Леонардо, передав права на судебную тяжбу о наследстве ростовщику Бенджамину, вздохнул свободнее. Он, не желая, чтобы сеньоры заподозрили его в том, что ему известно об их замыслах, вернулся к работе над «Битвой при Ангиари» и приступил к её завершению, надеясь, что своим терпением он сможет победить все обрушившиеся на него невзгоды. Досадным обстоятельством для него было то, что работа над картиной масляными красками замедляла её ход. Наступило лето 1505-го года, а её окончания не было видно. Микеланджело уже заканчивал Давида. Папа Юлий II пригласил Рафаэля Санти на службу в Ватикан, и тот, покинув Флоренцию, уехал в Рим. Не мог уехать из неё только Леонардо, не раз проклинавший себя за то, что не сделал этого сразу, как ему стало известно о заговоре сеньоров от Пьетро Перуджино.
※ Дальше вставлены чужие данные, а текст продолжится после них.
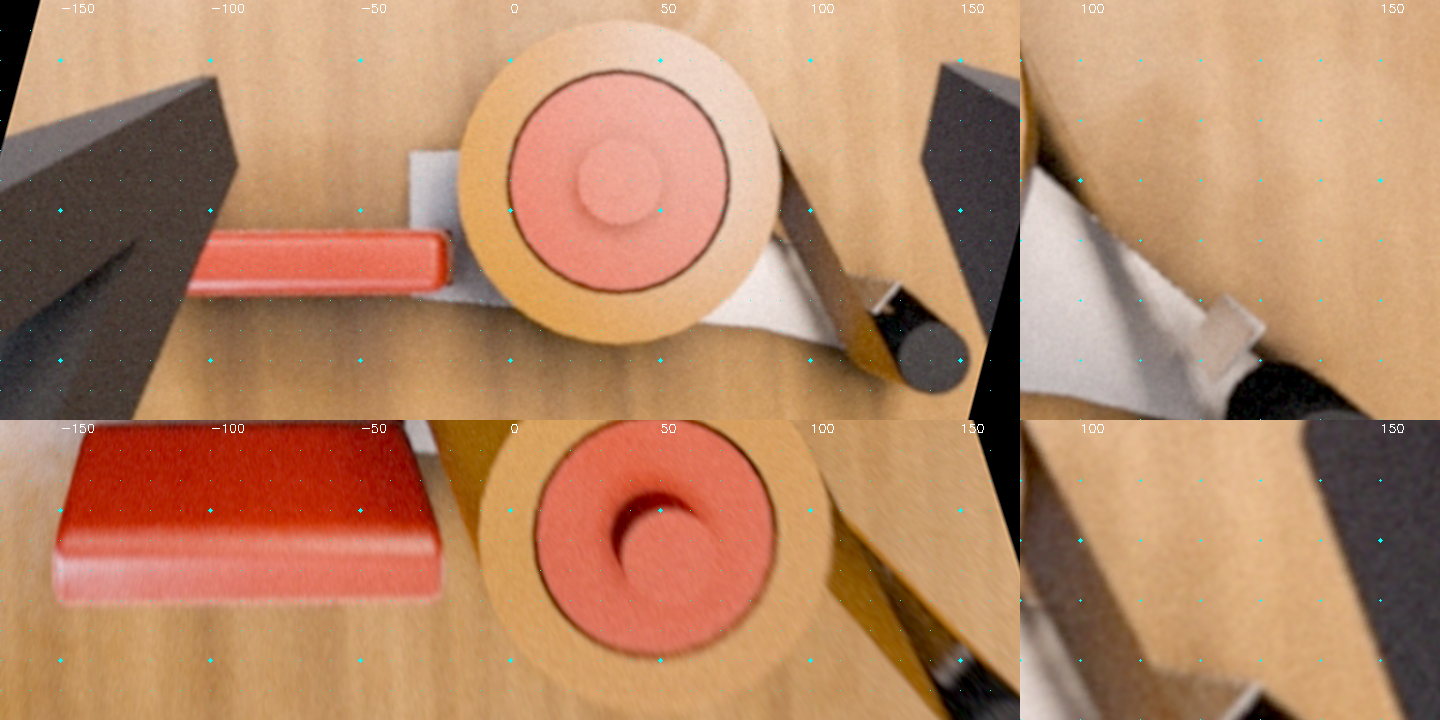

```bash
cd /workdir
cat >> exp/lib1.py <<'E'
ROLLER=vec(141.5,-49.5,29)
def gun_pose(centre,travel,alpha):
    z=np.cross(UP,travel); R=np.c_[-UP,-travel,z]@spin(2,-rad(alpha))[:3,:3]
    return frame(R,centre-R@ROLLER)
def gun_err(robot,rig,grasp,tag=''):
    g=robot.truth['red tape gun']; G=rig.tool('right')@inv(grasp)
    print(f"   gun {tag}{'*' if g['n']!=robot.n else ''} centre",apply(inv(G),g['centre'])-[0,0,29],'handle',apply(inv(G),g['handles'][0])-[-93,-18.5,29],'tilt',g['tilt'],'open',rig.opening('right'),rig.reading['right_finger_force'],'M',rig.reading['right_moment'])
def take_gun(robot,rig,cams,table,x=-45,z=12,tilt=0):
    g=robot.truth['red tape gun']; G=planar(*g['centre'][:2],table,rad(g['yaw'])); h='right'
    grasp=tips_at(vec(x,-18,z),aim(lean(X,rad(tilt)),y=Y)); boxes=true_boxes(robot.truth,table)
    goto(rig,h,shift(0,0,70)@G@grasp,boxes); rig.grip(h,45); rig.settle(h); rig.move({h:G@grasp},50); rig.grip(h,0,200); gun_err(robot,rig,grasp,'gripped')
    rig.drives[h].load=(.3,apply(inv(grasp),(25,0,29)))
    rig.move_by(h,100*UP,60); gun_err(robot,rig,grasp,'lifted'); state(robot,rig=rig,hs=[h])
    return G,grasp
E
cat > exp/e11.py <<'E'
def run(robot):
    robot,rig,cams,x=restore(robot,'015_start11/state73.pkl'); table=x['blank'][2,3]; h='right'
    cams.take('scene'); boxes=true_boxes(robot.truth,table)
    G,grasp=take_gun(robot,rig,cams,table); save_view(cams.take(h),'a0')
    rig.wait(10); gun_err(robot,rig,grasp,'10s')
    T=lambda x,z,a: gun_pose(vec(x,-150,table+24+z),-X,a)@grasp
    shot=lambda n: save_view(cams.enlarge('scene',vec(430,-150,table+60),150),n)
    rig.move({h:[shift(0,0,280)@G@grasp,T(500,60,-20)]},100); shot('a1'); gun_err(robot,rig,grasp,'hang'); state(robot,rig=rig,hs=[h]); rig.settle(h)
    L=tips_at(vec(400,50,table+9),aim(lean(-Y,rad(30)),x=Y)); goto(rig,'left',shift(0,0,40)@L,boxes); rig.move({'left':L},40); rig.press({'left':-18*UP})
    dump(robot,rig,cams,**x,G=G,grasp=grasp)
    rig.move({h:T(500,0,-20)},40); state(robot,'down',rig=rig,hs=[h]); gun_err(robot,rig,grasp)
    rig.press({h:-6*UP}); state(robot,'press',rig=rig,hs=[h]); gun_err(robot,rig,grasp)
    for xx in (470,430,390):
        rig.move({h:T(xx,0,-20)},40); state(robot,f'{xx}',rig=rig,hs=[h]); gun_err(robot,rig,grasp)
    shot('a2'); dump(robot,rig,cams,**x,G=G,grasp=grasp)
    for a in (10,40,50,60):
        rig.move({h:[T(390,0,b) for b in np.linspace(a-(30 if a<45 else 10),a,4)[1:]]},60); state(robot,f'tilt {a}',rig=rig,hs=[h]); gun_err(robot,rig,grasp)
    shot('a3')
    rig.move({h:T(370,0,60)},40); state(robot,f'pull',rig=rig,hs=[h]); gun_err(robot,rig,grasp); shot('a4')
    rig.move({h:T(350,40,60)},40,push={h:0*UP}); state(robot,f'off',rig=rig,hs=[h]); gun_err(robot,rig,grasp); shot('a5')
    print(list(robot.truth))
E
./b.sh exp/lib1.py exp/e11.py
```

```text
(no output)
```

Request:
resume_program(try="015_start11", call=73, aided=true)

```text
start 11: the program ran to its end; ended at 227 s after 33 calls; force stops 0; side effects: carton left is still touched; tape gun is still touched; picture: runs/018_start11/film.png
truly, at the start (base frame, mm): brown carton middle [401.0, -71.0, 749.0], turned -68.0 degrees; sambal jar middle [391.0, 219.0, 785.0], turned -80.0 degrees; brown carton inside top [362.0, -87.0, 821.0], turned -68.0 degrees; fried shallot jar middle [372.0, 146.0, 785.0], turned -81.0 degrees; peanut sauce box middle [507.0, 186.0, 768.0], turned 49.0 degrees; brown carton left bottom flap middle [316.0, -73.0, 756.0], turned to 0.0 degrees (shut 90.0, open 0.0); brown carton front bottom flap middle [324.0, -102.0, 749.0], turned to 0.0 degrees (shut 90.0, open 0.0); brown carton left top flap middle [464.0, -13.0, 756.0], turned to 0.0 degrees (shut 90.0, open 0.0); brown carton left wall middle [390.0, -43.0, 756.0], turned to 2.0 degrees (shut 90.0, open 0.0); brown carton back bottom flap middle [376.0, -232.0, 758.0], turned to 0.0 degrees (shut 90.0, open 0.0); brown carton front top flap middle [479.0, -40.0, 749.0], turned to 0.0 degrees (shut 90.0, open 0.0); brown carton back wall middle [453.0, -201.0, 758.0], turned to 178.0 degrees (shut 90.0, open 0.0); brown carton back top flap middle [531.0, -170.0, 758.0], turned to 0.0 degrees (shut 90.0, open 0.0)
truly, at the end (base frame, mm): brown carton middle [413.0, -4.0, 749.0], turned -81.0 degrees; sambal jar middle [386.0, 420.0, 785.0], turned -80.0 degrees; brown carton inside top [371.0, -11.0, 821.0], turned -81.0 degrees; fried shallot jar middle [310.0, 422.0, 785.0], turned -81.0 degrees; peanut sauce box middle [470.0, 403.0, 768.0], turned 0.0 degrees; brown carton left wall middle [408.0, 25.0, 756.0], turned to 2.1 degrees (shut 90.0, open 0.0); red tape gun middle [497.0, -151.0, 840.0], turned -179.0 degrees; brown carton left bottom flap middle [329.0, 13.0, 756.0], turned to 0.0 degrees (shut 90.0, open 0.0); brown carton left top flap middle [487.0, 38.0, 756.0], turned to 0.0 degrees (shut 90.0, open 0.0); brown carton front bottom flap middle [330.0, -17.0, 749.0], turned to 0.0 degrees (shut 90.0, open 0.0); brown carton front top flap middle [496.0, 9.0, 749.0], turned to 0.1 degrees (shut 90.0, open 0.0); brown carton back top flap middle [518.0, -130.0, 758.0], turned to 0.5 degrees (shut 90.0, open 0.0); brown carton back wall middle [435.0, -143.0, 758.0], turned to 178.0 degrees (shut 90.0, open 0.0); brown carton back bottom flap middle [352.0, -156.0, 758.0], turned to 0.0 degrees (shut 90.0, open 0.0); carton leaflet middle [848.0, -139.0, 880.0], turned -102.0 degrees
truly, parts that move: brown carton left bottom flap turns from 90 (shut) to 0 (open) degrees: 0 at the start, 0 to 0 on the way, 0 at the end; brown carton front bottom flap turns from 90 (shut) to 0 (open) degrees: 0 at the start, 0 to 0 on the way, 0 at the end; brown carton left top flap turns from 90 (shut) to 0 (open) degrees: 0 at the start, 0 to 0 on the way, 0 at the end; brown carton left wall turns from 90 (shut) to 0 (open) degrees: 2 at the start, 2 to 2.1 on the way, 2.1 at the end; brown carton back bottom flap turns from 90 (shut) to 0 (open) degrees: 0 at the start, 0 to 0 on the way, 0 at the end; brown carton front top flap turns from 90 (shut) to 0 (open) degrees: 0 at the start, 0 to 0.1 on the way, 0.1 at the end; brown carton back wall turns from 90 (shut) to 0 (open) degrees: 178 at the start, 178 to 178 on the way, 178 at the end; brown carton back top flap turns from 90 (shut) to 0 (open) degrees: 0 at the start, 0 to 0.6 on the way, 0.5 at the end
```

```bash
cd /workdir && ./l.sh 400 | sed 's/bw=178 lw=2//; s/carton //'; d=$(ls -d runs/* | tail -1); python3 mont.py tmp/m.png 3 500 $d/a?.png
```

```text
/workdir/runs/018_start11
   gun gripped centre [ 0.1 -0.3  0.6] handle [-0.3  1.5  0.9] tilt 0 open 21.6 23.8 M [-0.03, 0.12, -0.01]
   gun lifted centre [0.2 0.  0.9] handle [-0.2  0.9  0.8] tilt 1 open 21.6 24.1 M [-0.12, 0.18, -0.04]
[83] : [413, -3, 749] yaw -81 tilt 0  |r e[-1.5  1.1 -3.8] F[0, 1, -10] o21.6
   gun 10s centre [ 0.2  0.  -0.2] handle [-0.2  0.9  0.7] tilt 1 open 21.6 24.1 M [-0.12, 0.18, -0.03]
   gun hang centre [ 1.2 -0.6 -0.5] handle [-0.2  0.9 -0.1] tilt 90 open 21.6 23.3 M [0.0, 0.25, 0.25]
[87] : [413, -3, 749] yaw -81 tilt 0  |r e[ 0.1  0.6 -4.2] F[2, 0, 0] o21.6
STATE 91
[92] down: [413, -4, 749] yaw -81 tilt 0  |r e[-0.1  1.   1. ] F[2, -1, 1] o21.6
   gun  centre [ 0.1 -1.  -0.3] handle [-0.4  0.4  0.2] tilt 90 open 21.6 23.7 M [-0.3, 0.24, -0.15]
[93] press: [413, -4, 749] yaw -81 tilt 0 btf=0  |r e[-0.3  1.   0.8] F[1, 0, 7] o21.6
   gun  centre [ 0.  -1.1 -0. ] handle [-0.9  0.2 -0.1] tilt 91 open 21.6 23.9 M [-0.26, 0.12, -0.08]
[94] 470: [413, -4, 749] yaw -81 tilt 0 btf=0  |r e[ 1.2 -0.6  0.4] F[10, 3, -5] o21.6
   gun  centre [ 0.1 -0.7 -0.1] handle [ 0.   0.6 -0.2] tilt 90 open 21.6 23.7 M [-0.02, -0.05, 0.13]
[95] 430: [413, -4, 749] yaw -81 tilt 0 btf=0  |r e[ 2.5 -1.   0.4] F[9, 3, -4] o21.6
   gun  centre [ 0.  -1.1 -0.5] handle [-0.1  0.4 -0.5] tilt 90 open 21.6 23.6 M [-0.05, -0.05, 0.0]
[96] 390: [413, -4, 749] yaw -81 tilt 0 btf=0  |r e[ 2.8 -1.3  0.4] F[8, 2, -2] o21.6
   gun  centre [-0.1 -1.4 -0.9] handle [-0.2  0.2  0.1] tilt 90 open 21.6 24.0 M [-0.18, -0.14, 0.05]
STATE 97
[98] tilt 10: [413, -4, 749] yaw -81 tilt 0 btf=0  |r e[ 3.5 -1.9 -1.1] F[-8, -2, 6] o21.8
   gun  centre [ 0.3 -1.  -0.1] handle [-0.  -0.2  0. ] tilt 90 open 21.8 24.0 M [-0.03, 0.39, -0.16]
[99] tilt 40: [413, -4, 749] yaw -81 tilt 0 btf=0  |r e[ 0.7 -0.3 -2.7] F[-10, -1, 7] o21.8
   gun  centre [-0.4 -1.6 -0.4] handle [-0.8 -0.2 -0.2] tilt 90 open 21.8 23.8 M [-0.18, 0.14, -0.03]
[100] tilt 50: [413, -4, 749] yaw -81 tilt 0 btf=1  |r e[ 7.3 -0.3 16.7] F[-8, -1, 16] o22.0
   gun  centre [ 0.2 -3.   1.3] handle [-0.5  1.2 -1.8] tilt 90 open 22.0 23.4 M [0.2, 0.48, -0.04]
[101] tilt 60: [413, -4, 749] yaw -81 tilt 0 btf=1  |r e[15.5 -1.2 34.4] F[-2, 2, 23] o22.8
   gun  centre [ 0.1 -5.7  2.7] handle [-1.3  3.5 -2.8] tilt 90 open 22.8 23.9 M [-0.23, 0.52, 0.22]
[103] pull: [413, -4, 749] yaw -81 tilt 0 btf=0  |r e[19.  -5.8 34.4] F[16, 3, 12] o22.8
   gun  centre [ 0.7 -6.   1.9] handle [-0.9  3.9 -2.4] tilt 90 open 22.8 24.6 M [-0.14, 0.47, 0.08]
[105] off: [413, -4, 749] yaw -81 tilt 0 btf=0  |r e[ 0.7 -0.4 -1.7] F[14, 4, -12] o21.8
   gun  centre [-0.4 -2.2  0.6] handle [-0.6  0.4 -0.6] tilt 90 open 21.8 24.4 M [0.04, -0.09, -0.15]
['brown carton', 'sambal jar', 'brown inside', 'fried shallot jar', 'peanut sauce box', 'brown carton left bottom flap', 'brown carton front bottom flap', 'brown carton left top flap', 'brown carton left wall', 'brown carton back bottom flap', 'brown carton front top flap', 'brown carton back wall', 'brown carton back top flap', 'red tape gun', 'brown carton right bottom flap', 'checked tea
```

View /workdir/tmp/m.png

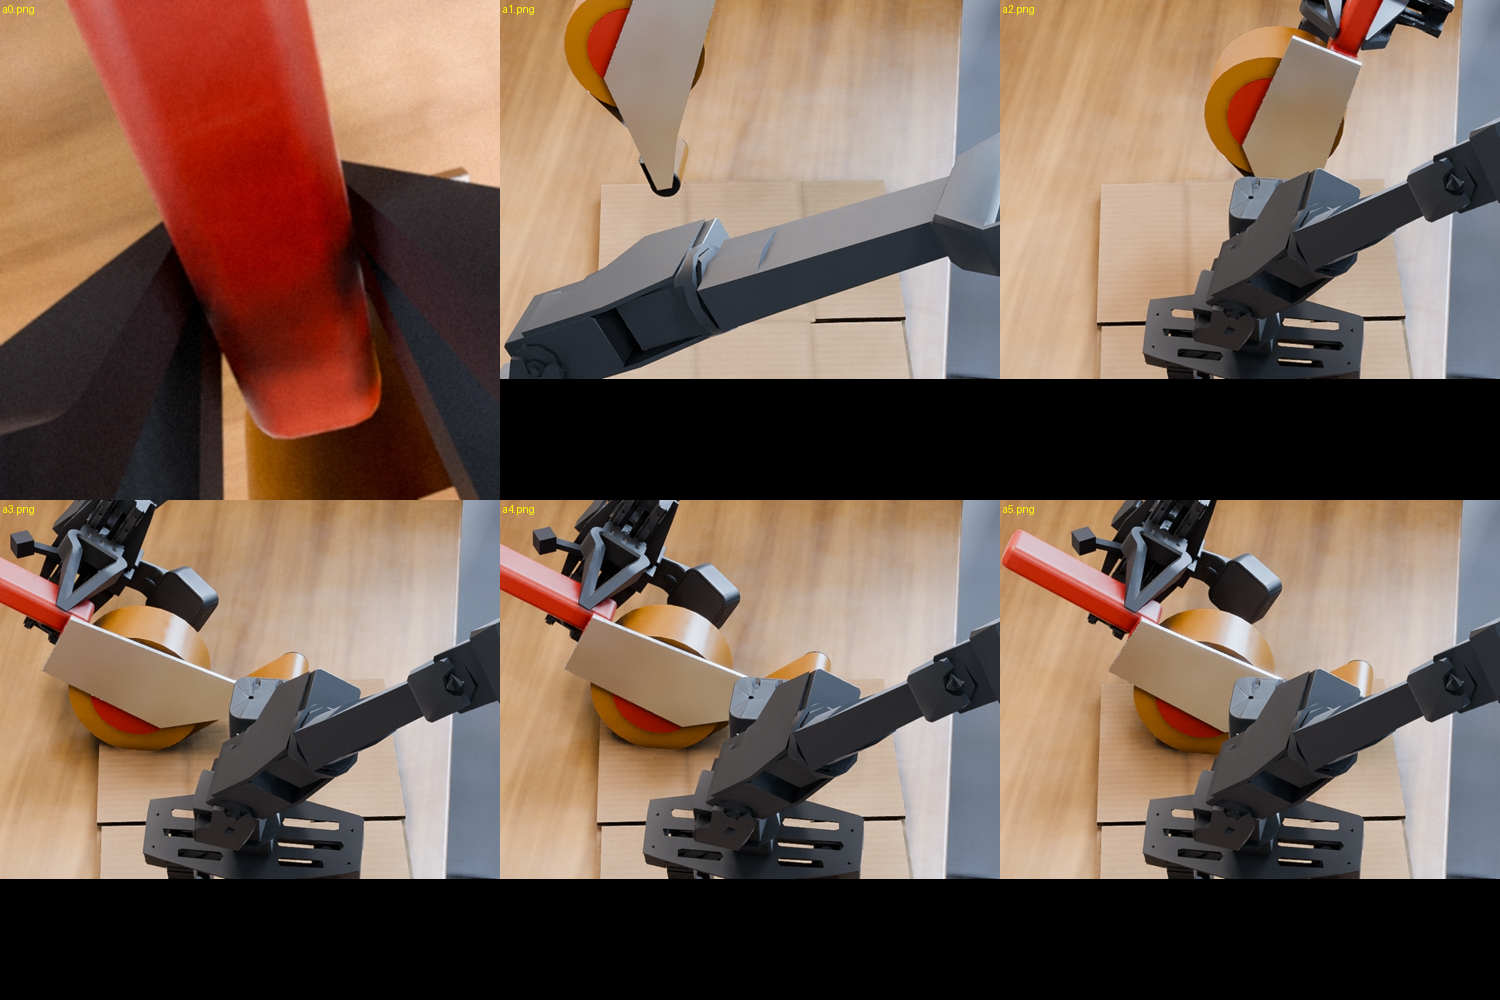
К этому времени у него закончились деньги, и он был просто привязан к картине, чтобы, завершив её, мог получить остаток невыплаченного гонорара. Однако летние события вновь оторвали Леонардо от работы над ней. Сбылось его предсказание по поводу сооружаемого канала от реки Арно к Ливурнскому болоту. Во время сильного ливня, прошедшего в горах, Арно вышла из берегов и разрушила возводимые сооружения канала. В дополнение к стихии на строителей напали пизанцы, перебив немногочисленный отряд берровьеров джустиции, охранявший канал и строителей-каторжников, многих из них захватив в плен, а остальных, прогнав с места строительства.

Граждане города возмутились. Не зная, как подавить волнения и отчитаться перед флорентинцами за нанесённые им убытки – сооружение канала увеличило налоги с граждан – гонфалоньер Пьеро Содерини и Совет Синьории сразу вспомнили о Леонардо, поняв, что наступил тот момент «истины», когда волнение народа можно использовать против непокорного мастера, свалив на него всю вину за провал в сооружении канала. Через сеньора Пьеро Мартелли его сразу вызвали на место проводимых работ, пригрозив, что если он откажется, то против него заведут ещё одну судебную тяжбу за причинённые увечья, которые он нанёс злостным клеветникам у школы Перуджино, так и оставшихся для него безнаказанными. Леонардо, зная, чем руководствуются гонфалоньер и его сеньоры, и какие они преследуют цели, не стал отказываться, но потребовал у них немедленно создать несколько боевых отрядов для защиты строителей, а план строительства канала пересмотреть. Выдвинутое им встречное требование озадачило верховных правителей, и пока они рядились, стоит ли им рассматривать его как серьёзное предложение, Леонардо воспользовался затянувшейся паузой и сам стал спасать рабочих, заболевших на строительстве канала болотной лихорадкой. Флорентинцы, видя, с какой самоотдачей он спасает людей, поняли ошибочность распространяемых о нём клеветнических сплетен, встали под его руководство и принялись ему помогать. Время гонфалоньером и сеньорами было безнадёжно упущено. Злословие на мастера, которое и без того после его расправы над насмешниками в городе изрядно поутихло, вовсе прекратилось. Граждане видели доброту Леонардо, как он почти безнадёжно больных воскрешал, вырывая их из цепких когтей смерти. К тому же он оказался прекрасным организатором, – сказывалась его служба у дона Чезаре Борджа – собрав под своё начало новых строителей и отряды самообороны из флорентийских граждан, продолживших восстановление канала.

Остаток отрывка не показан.